2. Application assessment

The next step is to clearly articulate your new application dependencies and performance requirements. This includes:

  • I/O, bandwidth, storage subsystem types, and other performance characteristics being evaluated by all teams utilizing the new workload
  • A thorough understanding of what your organization is currently using and what you will need to meet future goals
  • Creating a dynamic design to help ensure that as workloads grow and change your infrastructure can adapt
  • Allowing workloads to run when and where they’re needed, which can include leveraging modern resource scheduling technologies such as Kubernetes to greatly aid in the effective distribution of resources and workloads

3. Data assessment

The third step is to evaluate the data access type and size anchoring of your workloads and various applications. This means:

  • Key metrics like response times, queries, SLAs, and access permissions
  • Subsystems in place to feed modern tools like GPUs.
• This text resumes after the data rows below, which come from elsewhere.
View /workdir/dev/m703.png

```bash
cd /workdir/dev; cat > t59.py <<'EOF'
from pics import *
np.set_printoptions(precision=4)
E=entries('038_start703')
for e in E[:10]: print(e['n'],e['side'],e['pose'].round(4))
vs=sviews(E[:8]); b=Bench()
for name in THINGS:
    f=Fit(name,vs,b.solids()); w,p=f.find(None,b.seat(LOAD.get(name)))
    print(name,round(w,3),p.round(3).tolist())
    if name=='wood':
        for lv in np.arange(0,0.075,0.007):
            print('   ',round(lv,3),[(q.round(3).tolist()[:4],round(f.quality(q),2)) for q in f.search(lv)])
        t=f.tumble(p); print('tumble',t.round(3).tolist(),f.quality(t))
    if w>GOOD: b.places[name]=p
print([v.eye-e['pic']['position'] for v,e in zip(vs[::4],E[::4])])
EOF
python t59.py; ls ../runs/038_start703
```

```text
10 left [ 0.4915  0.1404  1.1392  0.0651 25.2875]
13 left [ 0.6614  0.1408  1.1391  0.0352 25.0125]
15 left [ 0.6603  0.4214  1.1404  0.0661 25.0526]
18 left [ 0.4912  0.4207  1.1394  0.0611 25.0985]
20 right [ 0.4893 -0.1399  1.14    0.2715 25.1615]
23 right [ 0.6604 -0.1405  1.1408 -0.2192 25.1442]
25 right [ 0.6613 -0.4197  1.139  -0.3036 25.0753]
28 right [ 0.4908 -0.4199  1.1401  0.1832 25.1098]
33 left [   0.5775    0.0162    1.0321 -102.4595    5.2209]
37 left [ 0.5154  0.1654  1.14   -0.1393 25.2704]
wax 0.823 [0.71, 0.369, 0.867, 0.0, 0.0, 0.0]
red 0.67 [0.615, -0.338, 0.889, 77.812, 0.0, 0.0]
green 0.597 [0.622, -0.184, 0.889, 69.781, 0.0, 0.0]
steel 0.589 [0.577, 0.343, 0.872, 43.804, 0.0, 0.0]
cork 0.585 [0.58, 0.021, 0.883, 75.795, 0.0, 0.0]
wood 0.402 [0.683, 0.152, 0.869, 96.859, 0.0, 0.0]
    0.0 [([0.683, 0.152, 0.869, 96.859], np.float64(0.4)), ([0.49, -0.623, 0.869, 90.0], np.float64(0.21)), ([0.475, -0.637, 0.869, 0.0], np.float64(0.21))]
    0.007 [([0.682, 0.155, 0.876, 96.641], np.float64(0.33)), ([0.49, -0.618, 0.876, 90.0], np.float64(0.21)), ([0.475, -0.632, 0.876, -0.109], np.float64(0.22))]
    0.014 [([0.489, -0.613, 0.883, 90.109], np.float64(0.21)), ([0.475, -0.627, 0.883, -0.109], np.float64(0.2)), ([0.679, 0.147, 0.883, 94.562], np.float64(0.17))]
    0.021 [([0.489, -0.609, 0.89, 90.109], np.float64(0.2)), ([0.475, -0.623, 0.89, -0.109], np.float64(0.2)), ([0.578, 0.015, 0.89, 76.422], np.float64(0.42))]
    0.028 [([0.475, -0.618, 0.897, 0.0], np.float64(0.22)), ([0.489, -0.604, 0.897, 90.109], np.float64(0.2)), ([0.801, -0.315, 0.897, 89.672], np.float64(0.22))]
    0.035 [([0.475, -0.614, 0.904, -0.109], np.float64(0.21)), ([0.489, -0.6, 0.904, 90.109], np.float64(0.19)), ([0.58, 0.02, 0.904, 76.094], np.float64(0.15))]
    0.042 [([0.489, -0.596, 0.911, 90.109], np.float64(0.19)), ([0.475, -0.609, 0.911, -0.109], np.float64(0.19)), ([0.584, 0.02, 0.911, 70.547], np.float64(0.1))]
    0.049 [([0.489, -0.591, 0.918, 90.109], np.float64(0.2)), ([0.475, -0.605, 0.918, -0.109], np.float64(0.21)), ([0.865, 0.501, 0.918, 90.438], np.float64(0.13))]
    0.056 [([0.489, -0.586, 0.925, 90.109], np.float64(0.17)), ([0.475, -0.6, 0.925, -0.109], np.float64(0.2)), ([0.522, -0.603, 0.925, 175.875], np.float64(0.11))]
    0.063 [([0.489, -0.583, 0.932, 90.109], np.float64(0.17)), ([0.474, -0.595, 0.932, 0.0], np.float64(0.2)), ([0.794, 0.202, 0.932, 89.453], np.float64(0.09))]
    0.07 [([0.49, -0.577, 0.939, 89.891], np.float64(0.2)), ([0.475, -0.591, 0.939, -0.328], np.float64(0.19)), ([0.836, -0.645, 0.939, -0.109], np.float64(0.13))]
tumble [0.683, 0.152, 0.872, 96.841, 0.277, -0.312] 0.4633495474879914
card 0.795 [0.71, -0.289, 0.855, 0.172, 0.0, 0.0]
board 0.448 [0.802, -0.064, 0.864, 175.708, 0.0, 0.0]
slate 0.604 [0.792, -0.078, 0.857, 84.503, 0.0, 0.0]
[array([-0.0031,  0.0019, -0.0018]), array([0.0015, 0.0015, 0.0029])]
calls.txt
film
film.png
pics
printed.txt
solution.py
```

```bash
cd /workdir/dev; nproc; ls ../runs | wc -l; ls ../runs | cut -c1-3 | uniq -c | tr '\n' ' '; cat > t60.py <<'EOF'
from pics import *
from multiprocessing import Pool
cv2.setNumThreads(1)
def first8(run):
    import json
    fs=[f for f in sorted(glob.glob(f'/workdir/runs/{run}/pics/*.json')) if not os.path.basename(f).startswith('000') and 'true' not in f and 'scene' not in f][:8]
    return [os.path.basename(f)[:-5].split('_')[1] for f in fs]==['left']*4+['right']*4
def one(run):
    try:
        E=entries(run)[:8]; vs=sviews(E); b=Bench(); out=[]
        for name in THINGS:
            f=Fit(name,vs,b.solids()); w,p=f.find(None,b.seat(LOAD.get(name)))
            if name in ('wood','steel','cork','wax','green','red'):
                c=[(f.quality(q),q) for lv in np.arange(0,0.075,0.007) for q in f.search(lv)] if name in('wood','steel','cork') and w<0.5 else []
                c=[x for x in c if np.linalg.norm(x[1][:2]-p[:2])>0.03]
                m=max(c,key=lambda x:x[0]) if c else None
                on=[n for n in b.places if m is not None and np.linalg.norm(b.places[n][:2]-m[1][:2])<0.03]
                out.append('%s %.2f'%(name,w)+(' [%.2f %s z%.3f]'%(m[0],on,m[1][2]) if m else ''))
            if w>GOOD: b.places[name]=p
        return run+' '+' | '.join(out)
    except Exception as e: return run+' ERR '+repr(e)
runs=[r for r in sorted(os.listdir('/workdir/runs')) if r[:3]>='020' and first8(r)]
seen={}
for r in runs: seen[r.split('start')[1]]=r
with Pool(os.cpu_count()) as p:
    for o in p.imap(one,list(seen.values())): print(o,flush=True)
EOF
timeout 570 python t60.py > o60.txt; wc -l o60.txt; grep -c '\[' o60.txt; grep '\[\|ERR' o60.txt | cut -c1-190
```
For example, high end GPU servers like Dell EMC’s PowerEdge C4140 can require high bandwidth networking as well as all flash storage systems such as Dell EMC’s Isilon platforms to properly utilize GPUs effectively
  • Local storage capacity and traditional networking, such has multi-node compute and HCI platforms for large-scale workloads
  • Understanding what types of data you are working with, which can play a big role in the design of your infrastructure

While this list is not exhaustive, we’ve found that these tenets should be a part of every workload capacity planning exercise.